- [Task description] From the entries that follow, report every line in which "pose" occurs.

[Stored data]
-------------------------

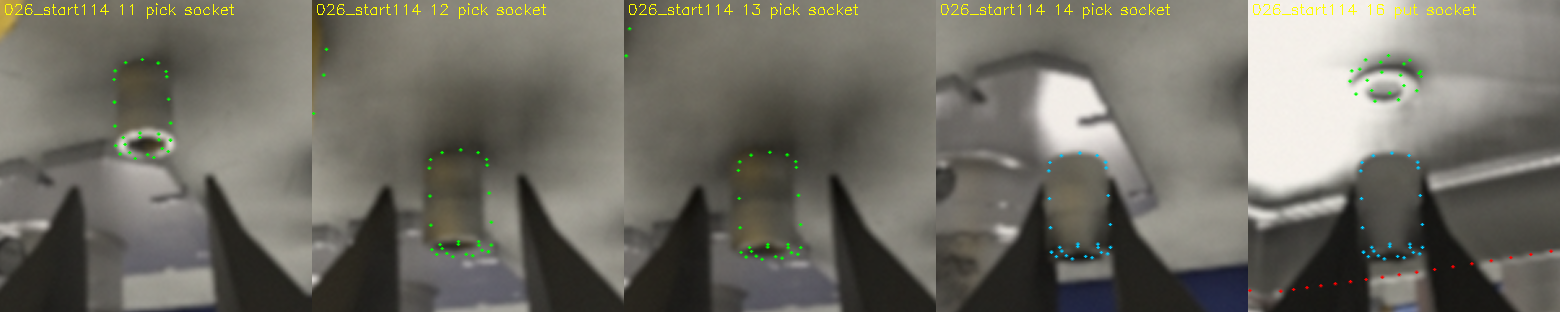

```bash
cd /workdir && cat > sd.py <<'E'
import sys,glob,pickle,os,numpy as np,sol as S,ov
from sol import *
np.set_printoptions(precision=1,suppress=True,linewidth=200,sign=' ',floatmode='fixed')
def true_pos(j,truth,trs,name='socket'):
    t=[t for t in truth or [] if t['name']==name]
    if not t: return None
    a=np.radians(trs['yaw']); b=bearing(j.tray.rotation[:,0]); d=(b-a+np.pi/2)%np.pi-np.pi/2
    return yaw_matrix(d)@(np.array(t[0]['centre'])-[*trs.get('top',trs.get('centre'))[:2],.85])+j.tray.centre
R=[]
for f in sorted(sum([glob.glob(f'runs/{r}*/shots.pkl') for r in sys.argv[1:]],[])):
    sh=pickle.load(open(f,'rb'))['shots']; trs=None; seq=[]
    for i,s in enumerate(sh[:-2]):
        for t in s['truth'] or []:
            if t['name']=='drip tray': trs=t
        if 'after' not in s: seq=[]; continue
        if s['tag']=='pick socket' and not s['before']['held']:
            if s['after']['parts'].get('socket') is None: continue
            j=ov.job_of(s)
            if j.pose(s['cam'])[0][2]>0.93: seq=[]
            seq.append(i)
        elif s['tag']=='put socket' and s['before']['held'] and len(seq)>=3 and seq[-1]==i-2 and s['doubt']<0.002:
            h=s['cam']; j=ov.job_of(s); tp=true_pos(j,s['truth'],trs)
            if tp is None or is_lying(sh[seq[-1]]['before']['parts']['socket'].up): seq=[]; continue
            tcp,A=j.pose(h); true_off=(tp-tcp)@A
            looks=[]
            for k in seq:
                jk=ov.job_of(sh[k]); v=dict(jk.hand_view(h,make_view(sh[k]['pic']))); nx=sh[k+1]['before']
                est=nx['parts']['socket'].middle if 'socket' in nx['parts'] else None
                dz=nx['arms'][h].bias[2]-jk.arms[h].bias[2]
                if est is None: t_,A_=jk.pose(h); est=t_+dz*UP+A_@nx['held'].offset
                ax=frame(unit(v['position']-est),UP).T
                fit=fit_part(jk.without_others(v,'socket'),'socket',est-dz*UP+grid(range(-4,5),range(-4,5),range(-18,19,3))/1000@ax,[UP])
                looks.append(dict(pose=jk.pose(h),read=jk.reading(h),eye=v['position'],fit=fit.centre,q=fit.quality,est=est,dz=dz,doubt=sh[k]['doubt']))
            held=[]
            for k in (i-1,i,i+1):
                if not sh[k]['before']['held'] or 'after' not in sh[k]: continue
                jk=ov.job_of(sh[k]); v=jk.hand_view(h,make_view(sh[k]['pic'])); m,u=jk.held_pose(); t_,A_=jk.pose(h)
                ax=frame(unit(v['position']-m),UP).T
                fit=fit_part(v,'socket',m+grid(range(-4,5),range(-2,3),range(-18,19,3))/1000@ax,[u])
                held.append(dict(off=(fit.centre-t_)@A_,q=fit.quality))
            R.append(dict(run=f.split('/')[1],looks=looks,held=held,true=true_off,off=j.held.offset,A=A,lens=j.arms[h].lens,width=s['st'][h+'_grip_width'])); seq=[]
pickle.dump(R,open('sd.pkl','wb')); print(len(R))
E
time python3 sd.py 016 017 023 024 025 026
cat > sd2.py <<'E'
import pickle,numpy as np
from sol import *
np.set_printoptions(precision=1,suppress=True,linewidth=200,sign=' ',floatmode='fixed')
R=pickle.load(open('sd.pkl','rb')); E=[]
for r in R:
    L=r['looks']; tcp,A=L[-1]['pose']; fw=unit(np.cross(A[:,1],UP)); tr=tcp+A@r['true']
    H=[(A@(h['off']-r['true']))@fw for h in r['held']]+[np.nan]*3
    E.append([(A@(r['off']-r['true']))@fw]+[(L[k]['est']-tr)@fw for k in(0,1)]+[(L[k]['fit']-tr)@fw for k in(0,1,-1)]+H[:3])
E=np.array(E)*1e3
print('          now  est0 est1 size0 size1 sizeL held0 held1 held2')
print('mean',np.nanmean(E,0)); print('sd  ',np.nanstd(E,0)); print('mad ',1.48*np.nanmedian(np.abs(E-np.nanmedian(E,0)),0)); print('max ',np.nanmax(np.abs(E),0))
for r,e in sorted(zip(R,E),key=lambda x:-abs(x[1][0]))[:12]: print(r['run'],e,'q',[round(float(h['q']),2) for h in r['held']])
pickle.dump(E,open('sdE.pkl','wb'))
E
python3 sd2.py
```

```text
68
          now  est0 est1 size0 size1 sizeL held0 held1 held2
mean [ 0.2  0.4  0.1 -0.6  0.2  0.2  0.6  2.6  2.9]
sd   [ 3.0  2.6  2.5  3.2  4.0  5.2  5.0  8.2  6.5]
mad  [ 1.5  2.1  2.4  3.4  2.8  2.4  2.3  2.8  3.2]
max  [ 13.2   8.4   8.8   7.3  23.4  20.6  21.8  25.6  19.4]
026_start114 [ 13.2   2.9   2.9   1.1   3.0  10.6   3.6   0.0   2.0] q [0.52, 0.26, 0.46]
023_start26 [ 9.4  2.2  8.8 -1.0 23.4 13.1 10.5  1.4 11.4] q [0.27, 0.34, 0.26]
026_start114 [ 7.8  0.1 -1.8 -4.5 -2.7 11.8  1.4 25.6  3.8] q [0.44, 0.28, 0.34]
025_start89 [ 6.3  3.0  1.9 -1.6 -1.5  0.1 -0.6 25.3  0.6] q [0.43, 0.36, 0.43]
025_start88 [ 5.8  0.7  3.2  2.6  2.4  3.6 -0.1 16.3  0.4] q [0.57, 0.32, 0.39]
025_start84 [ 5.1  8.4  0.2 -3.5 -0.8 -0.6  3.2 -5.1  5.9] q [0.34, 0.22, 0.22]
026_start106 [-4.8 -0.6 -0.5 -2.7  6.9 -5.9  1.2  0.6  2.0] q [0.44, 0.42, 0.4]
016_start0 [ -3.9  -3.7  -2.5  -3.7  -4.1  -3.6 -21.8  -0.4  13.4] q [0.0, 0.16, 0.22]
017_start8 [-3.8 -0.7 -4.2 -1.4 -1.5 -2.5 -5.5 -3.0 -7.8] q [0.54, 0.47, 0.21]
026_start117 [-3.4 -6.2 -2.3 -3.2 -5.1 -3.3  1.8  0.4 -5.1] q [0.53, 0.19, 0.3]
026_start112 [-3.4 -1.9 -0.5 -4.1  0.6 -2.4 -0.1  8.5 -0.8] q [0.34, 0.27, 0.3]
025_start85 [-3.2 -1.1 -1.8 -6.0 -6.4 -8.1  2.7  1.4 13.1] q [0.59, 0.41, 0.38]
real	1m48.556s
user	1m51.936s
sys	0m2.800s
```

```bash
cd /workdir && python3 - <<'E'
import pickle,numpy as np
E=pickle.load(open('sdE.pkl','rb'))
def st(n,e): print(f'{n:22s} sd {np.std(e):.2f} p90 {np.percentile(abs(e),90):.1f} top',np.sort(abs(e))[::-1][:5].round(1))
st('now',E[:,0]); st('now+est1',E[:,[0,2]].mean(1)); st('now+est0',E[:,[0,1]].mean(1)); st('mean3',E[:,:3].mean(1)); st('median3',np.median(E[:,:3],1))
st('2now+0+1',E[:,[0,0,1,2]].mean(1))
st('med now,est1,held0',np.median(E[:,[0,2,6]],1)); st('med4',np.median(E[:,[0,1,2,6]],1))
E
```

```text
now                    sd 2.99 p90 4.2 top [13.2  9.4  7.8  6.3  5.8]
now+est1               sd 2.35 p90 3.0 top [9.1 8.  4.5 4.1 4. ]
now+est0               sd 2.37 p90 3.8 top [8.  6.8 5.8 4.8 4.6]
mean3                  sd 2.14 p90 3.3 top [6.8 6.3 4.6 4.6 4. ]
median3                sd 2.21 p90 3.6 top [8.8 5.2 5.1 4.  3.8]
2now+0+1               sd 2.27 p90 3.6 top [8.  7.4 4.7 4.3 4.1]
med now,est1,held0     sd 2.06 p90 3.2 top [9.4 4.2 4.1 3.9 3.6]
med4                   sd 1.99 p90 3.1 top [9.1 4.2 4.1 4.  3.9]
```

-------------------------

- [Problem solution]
            if j.pose(s['cam'])[0][2]>0.93: seq=[]
            tcp,A=j.pose(h); true_off=(tp-tcp)@A
                if est is None: t_,A_=jk.pose(h); est=t_+dz*UP+A_@nx['held'].offset
                looks.append(dict(pose=jk.pose(h),read=jk.reading(h),eye=v['position'],fit=fit.centre,q=fit.quality,est=est,dz=dz,doubt=sh[k]['doubt']))
                jk=ov.job_of(sh[k]); v=jk.hand_view(h,make_view(sh[k]['pic'])); m,u=jk.held_pose(); t_,A_=jk.pose(h)
    L=r['looks']; tcp,A=L[-1]['pose']; fw=unit(np.cross(A[:,1],UP)); tr=tcp+A@r['true']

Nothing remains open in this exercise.